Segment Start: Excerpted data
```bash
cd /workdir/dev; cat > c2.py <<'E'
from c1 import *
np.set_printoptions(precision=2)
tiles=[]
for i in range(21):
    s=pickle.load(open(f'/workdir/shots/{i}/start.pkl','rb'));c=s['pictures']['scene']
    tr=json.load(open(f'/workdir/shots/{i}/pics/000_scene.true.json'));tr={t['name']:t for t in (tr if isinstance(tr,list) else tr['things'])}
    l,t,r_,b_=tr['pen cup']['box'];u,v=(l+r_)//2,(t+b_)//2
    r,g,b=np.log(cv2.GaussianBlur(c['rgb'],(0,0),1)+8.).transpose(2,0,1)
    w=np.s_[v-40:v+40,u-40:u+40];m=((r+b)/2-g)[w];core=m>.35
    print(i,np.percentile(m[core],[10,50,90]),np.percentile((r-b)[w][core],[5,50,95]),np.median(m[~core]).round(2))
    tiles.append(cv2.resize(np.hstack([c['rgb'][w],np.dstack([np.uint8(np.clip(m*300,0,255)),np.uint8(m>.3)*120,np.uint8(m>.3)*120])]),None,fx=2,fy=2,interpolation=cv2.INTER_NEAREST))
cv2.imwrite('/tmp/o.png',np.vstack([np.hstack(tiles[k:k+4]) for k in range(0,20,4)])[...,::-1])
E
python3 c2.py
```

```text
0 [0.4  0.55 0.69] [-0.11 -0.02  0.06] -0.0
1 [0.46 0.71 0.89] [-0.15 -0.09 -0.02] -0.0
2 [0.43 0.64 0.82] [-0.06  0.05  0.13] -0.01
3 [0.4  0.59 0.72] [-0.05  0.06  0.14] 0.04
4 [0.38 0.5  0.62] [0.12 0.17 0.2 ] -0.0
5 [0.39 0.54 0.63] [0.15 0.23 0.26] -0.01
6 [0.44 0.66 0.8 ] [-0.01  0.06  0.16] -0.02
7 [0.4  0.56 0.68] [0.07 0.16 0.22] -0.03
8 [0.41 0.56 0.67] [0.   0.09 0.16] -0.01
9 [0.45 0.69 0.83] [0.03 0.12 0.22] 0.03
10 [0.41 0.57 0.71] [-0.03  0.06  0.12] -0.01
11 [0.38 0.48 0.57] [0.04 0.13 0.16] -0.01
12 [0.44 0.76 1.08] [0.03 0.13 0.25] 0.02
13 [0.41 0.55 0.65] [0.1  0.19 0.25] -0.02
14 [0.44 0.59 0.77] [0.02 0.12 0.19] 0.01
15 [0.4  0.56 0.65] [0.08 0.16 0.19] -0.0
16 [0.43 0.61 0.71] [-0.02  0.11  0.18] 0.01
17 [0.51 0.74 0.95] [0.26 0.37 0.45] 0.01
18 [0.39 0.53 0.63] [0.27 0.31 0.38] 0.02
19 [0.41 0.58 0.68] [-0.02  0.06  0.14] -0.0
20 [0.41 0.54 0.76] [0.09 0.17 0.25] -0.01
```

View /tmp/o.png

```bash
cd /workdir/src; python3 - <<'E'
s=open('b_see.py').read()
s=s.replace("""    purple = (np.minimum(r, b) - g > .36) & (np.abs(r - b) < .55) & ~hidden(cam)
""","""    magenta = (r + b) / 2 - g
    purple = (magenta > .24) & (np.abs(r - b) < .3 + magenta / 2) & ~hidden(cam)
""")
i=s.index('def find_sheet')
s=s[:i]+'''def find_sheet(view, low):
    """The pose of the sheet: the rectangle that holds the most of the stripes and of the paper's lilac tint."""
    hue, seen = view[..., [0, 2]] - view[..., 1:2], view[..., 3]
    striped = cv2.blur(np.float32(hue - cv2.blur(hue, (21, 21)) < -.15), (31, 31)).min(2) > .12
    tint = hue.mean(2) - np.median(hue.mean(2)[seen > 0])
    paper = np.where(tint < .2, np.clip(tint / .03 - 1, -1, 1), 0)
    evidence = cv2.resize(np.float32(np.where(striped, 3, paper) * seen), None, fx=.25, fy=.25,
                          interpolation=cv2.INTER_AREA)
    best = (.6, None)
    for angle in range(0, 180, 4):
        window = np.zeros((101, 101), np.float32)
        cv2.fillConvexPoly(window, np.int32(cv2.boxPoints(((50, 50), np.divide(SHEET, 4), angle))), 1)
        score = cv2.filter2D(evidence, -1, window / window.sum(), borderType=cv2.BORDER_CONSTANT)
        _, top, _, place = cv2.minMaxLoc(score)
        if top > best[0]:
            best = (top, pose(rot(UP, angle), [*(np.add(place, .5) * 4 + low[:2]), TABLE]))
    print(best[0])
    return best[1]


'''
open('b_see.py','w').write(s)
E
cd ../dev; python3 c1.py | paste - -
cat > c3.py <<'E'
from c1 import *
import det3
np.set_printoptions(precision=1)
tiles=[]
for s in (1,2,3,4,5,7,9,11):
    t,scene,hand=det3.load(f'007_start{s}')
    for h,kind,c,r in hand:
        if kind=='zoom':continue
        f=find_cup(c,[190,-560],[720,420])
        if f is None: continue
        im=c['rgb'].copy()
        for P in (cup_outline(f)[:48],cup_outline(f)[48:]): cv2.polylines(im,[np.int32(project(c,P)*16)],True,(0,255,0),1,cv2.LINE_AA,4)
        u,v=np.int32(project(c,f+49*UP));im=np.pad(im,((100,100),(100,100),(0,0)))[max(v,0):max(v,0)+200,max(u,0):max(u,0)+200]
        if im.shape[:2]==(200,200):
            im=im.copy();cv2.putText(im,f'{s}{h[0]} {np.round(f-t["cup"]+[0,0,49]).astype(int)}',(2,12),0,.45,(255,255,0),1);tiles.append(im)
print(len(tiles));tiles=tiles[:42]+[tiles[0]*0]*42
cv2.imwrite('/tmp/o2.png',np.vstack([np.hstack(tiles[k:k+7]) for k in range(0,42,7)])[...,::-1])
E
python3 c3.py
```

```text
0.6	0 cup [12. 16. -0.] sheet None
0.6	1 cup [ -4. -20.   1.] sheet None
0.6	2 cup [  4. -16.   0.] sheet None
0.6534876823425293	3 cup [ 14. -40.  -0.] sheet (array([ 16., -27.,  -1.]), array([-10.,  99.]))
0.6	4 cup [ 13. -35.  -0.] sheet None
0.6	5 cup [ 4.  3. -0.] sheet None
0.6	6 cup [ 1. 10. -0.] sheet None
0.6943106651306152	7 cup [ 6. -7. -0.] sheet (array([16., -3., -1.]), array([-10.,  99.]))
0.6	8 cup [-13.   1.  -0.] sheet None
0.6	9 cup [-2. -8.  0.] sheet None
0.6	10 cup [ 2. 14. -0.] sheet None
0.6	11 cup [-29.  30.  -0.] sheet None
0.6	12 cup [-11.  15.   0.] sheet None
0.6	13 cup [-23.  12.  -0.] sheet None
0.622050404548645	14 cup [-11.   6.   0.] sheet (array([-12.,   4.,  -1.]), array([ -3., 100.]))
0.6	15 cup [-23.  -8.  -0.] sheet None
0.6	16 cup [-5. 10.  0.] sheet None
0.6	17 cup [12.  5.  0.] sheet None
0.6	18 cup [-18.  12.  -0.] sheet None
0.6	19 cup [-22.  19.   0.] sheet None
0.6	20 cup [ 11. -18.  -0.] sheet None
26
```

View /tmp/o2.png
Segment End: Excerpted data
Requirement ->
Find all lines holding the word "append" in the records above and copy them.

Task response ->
    tiles.append(cv2.resize(np.hstack([c['rgb'][w],np.dstack([np.uint8(np.clip(m*300,0,255)),np.uint8(m>.3)*120,np.uint8(m>.3)*120])]),None,fx=2,fy=2,interpolation=cv2.INTER_NEAREST))
            im=im.copy();cv2.putText(im,f'{s}{h[0]} {np.round(f-t["cup"]+[0,0,49]).astype(int)}',(2,12),0,.45,(255,255,0),1);tiles.append(im)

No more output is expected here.